Scientists have identified the exact point at which healthy brain proteins collide with the tangled mess commonly associated with Alzheimer’s disease.
Researchers at the University of California Santa Barbara (UCSB) are hThe benefit is that the new laboratory technology behind the discovery can be used directly to study the “unprecedented” early stages of many neurodegenerative diseases.
tau proteins abundant in the human brain. At first, these proteins look like little pieces of tendon inside nerve cells. Because they fold and are linked together by structural elements called microscopic tubesHowever, they create a kind of skeleton for brain cells that help them function properly.
Unfortunately, this fold can sometimes go awry. Abnormally tangled tau proteins are a sign of many, but not all, cases of Alzheimer’s disease.
In this complex case, known as A Neurofibrillary tanglesTau proteins are suspected of choking neurons from the inside out, interfering with cell function and ultimately leading to cell death.
Other experts argue that tau tangles are not toxic at all, but are in fact protective in nature, produced in response to some other underlying issue.
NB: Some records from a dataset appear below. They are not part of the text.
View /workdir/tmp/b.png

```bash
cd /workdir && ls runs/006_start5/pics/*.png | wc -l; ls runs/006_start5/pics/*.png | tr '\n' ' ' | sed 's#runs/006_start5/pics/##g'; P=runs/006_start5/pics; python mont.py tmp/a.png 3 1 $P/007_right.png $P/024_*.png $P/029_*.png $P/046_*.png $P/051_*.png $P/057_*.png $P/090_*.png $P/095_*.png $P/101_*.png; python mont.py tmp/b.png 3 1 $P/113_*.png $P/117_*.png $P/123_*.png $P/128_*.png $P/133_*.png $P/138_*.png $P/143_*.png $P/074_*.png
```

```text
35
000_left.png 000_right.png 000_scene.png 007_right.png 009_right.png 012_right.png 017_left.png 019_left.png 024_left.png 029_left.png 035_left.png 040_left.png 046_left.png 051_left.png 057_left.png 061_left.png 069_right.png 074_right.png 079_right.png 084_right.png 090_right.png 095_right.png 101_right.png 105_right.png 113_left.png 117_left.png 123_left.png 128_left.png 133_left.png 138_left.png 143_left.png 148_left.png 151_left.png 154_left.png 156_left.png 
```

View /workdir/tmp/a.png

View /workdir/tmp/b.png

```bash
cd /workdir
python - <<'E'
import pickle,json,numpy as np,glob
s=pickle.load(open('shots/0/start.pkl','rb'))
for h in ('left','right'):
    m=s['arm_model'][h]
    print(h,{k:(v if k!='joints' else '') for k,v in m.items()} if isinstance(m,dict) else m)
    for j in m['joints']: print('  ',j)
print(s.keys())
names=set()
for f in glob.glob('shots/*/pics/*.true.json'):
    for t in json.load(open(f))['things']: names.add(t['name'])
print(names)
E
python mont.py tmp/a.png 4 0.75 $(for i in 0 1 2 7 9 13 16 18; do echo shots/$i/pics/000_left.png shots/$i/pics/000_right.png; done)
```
Being able to watch tau as it tangles in the lab could help researchers elucidate the protein’s role in brain degeneration. It can also be a great template for testing upcoming treatments.
A multidisciplinary team of scientists at the University of California, San Francisco, has proposed a way to do just that.
With just under a volt of electricity, the researchers have shown that they can spark an out-of-control struggle between a specific type of tau protein.
This current is designed to mimic the molecular signals that naturally cause “hyperfolding” of tau proteins in the brainallowing researchers to monitor in real time as tau proteins pass a critical “tipping point” and switch from a healthy state to a diseased state.
When this line is crossed, tangles quickly form.
“This method provides scientists with a new way to simultaneously stimulate and monitor dynamic changes in a protein as it goes from good to bad.” Explain Biochemist Daniel Morse of the University of California.
“Because we can trigger and fine-tune the process, we can use this system to see which molecules can intercept or prevent certain stages of folding and assembly.”
Tau proteins include a range of multiple soluble variants, but the type used in the current study is called K18, and it is a core peptide containing a microtubule-binding domain.
Interestingly, the researchers found that when K18 was exposed to a voltage over a long period of time (hours or days), it triggered a rapid and irreversible twitch.
However, even after only 15 minutes of short exposure, the tau proteins began to aggregate into knots, albeit one that was easier to untangle with reverse voltage.
This could be a sign that tau tangling could develop over time, just as symptoms of Alzheimer’s disease seem to be.
Transition from a healthy tau protein to a diseased protein, researchers He writesit can be “progressive key rather than the result of one all-or-nothing key”.
This is an interesting insight into K18, but there are many other forms of tau that are sometimes associated with Alzheimer’s disease.
The manner in which these other proteins fold and aggregate and the implications for cell activity can now, in theory, be studied using similar techniques.
The study has been published in Journal of Biological Chemistry.